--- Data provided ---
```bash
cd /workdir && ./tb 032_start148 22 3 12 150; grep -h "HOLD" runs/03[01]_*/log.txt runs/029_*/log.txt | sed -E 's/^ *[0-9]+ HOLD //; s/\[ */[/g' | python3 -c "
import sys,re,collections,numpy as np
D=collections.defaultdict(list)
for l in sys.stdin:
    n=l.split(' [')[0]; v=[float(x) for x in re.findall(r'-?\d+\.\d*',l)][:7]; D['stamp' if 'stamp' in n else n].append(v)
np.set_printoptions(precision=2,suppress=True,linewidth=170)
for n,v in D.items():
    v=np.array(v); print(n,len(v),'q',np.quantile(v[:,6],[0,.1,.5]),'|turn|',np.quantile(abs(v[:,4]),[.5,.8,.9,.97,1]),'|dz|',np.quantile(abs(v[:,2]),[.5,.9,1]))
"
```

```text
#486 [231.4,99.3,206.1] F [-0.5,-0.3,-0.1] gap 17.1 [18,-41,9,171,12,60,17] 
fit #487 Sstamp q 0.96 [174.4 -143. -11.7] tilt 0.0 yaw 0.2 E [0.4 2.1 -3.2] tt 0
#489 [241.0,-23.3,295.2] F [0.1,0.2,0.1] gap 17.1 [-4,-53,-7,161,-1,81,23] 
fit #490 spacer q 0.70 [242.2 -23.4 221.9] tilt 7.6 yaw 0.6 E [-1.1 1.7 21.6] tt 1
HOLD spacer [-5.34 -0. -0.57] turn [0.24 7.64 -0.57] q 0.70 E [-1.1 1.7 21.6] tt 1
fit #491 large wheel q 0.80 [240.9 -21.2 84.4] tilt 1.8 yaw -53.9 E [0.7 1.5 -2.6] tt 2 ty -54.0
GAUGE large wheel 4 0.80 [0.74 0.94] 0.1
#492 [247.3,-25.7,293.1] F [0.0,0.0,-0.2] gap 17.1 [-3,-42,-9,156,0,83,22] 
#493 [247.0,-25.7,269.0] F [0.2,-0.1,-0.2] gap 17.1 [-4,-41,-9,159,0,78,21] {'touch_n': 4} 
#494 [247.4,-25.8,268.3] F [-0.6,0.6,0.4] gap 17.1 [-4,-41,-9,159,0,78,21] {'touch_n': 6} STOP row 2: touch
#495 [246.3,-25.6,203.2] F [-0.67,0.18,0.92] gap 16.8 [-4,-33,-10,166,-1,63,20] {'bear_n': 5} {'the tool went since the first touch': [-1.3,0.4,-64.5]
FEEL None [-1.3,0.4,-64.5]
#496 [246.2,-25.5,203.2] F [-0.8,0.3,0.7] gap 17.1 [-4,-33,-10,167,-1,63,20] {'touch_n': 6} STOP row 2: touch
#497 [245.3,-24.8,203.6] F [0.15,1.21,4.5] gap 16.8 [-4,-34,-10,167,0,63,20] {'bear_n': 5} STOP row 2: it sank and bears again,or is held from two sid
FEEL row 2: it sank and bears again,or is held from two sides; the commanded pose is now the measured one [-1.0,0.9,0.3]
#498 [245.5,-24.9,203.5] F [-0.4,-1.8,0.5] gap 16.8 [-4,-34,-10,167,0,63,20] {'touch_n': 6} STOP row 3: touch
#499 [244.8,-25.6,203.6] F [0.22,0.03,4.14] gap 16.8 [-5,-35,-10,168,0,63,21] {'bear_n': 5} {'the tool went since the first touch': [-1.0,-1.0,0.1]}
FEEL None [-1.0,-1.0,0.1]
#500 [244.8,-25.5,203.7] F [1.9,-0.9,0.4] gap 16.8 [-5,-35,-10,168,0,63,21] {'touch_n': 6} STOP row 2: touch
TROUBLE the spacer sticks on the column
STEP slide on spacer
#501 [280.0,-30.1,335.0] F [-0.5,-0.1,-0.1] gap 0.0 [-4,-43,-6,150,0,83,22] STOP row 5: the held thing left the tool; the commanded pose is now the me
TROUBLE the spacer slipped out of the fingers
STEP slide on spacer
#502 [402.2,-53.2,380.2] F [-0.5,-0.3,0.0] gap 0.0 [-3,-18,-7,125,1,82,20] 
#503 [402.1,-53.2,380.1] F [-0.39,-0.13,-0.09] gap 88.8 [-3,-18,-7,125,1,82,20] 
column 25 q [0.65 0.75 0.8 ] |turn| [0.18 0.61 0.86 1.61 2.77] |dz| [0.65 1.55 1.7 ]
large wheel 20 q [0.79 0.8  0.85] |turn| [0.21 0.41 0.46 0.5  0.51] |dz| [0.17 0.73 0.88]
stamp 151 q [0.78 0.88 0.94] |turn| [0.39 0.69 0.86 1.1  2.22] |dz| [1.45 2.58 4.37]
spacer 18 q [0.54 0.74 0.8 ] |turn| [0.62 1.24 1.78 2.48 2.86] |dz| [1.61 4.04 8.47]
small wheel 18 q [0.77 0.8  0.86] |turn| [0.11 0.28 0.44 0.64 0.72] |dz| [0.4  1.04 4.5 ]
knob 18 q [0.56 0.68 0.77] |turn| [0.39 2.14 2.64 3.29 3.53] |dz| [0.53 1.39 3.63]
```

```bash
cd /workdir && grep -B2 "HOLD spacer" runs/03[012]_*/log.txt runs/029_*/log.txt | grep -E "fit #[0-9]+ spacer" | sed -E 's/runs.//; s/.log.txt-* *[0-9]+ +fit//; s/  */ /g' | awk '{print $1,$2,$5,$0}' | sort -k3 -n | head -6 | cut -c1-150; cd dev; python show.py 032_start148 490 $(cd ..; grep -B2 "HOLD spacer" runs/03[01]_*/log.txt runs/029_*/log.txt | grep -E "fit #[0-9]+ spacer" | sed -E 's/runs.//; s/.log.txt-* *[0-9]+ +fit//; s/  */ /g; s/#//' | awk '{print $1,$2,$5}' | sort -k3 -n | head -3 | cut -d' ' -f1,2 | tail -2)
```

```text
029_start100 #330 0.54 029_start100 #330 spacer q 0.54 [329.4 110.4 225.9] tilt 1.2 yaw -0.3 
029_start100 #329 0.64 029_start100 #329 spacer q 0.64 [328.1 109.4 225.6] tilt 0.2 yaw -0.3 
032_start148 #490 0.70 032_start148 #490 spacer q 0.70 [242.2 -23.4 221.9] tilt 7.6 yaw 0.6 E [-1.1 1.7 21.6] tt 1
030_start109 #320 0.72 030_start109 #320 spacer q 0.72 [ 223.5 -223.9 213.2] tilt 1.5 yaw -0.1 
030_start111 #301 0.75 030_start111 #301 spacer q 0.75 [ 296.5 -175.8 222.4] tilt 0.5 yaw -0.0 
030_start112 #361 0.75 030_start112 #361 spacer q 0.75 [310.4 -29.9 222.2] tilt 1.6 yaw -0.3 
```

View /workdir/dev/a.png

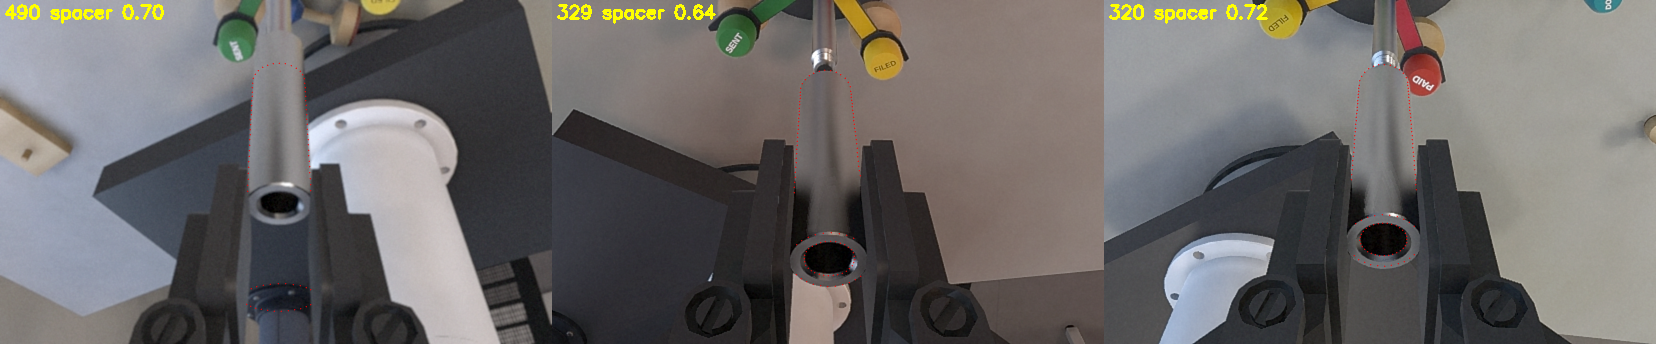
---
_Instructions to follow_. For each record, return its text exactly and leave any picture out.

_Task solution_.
```bash
cd /workdir && ./tb 032_start148 22 3 12 150; grep -h "HOLD" runs/03[01]_*/log.txt runs/029_*/log.txt | sed -E 's/^ *[0-9]+ HOLD //; s/\[ */[/g' | python3 -c "
import sys,re,collections,numpy as np
D=collections.defaultdict(list)
for l in sys.stdin:
    n=l.split(' [')[0]; v=[float(x) for x in re.findall(r'-?\d+\.\d*',l)][:7]; D['stamp' if 'stamp' in n else n].append(v)
np.set_printoptions(precision=2,suppress=True,linewidth=170)
for n,v in D.items():
    v=np.array(v); print(n,len(v),'q',np.quantile(v[:,6],[0,.1,.5]),'|turn|',np.quantile(abs(v[:,4]),[.5,.8,.9,.97,1]),'|dz|',np.quantile(abs(v[:,2]),[.5,.9,1]))
"
```

```text
#486 [231.4,99.3,206.1] F [-0.5,-0.3,-0.1] gap 17.1 [18,-41,9,171,12,60,17] 
fit #487 Sstamp q 0.96 [174.4 -143. -11.7] tilt 0.0 yaw 0.2 E [0.4 2.1 -3.2] tt 0
#489 [241.0,-23.3,295.2] F [0.1,0.2,0.1] gap 17.1 [-4,-53,-7,161,-1,81,23] 
fit #490 spacer q 0.70 [242.2 -23.4 221.9] tilt 7.6 yaw 0.6 E [-1.1 1.7 21.6] tt 1
HOLD spacer [-5.34 -0. -0.57] turn [0.24 7.64 -0.57] q 0.70 E [-1.1 1.7 21.6] tt 1
fit #491 large wheel q 0.80 [240.9 -21.2 84.4] tilt 1.8 yaw -53.9 E [0.7 1.5 -2.6] tt 2 ty -54.0
GAUGE large wheel 4 0.80 [0.74 0.94] 0.1
#492 [247.3,-25.7,293.1] F [0.0,0.0,-0.2] gap 17.1 [-3,-42,-9,156,0,83,22] 
#493 [247.0,-25.7,269.0] F [0.2,-0.1,-0.2] gap 17.1 [-4,-41,-9,159,0,78,21] {'touch_n': 4} 
#494 [247.4,-25.8,268.3] F [-0.6,0.6,0.4] gap 17.1 [-4,-41,-9,159,0,78,21] {'touch_n': 6} STOP row 2: touch
#495 [246.3,-25.6,203.2] F [-0.67,0.18,0.92] gap 16.8 [-4,-33,-10,166,-1,63,20] {'bear_n': 5} {'the tool went since the first touch': [-1.3,0.4,-64.5]
FEEL None [-1.3,0.4,-64.5]
#496 [246.2,-25.5,203.2] F [-0.8,0.3,0.7] gap 17.1 [-4,-33,-10,167,-1,63,20] {'touch_n': 6} STOP row 2: touch
#497 [245.3,-24.8,203.6] F [0.15,1.21,4.5] gap 16.8 [-4,-34,-10,167,0,63,20] {'bear_n': 5} STOP row 2: it sank and bears again,or is held from two sid
FEEL row 2: it sank and bears again,or is held from two sides; the commanded pose is now the measured one [-1.0,0.9,0.3]
#498 [245.5,-24.9,203.5] F [-0.4,-1.8,0.5] gap 16.8 [-4,-34,-10,167,0,63,20] {'touch_n': 6} STOP row 3: touch
#499 [244.8,-25.6,203.6] F [0.22,0.03,4.14] gap 16.8 [-5,-35,-10,168,0,63,21] {'bear_n': 5} {'the tool went since the first touch': [-1.0,-1.0,0.1]}
FEEL None [-1.0,-1.0,0.1]
#500 [244.8,-25.5,203.7] F [1.9,-0.9,0.4] gap 16.8 [-5,-35,-10,168,0,63,21] {'touch_n': 6} STOP row 2: touch
TROUBLE the spacer sticks on the column
STEP slide on spacer
#501 [280.0,-30.1,335.0] F [-0.5,-0.1,-0.1] gap 0.0 [-4,-43,-6,150,0,83,22] STOP row 5: the held thing left the tool; the commanded pose is now the me
TROUBLE the spacer slipped out of the fingers
STEP slide on spacer
#502 [402.2,-53.2,380.2] F [-0.5,-0.3,0.0] gap 0.0 [-3,-18,-7,125,1,82,20] 
#503 [402.1,-53.2,380.1] F [-0.39,-0.13,-0.09] gap 88.8 [-3,-18,-7,125,1,82,20] 
column 25 q [0.65 0.75 0.8 ] |turn| [0.18 0.61 0.86 1.61 2.77] |dz| [0.65 1.55 1.7 ]
large wheel 20 q [0.79 0.8  0.85] |turn| [0.21 0.41 0.46 0.5  0.51] |dz| [0.17 0.73 0.88]
stamp 151 q [0.78 0.88 0.94] |turn| [0.39 0.69 0.86 1.1  2.22] |dz| [1.45 2.58 4.37]
spacer 18 q [0.54 0.74 0.8 ] |turn| [0.62 1.24 1.78 2.48 2.86] |dz| [1.61 4.04 8.47]
small wheel 18 q [0.77 0.8  0.86] |turn| [0.11 0.28 0.44 0.64 0.72] |dz| [0.4  1.04 4.5 ]
knob 18 q [0.56 0.68 0.77] |turn| [0.39 2.14 2.64 3.29 3.53] |dz| [0.53 1.39 3.63]
```

```bash
cd /workdir && grep -B2 "HOLD spacer" runs/03[012]_*/log.txt runs/029_*/log.txt | grep -E "fit #[0-9]+ spacer" | sed -E 's/runs.//; s/.log.txt-* *[0-9]+ +fit//; s/  */ /g' | awk '{print $1,$2,$5,$0}' | sort -k3 -n | head -6 | cut -c1-150; cd dev; python show.py 032_start148 490 $(cd ..; grep -B2 "HOLD spacer" runs/03[01]_*/log.txt runs/029_*/log.txt | grep -E "fit #[0-9]+ spacer" | sed -E 's/runs.//; s/.log.txt-* *[0-9]+ +fit//; s/  */ /g; s/#//' | awk '{print $1,$2,$5}' | sort -k3 -n | head -3 | cut -d' ' -f1,2 | tail -2)
```

```text
029_start100 #330 0.54 029_start100 #330 spacer q 0.54 [329.4 110.4 225.9] tilt 1.2 yaw -0.3 
029_start100 #329 0.64 029_start100 #329 spacer q 0.64 [328.1 109.4 225.6] tilt 0.2 yaw -0.3 
032_start148 #490 0.70 032_start148 #490 spacer q 0.70 [242.2 -23.4 221.9] tilt 7.6 yaw 0.6 E [-1.1 1.7 21.6] tt 1
030_start109 #320 0.72 030_start109 #320 spacer q 0.72 [ 223.5 -223.9 213.2] tilt 1.5 yaw -0.1 
030_start111 #301 0.75 030_start111 #301 spacer q 0.75 [ 296.5 -175.8 222.4] tilt 0.5 yaw -0.0 
030_start112 #361 0.75 030_start112 #361 spacer q 0.75 [310.4 -29.9 222.2] tilt 1.6 yaw -0.3 
```

View /workdir/dev/a.png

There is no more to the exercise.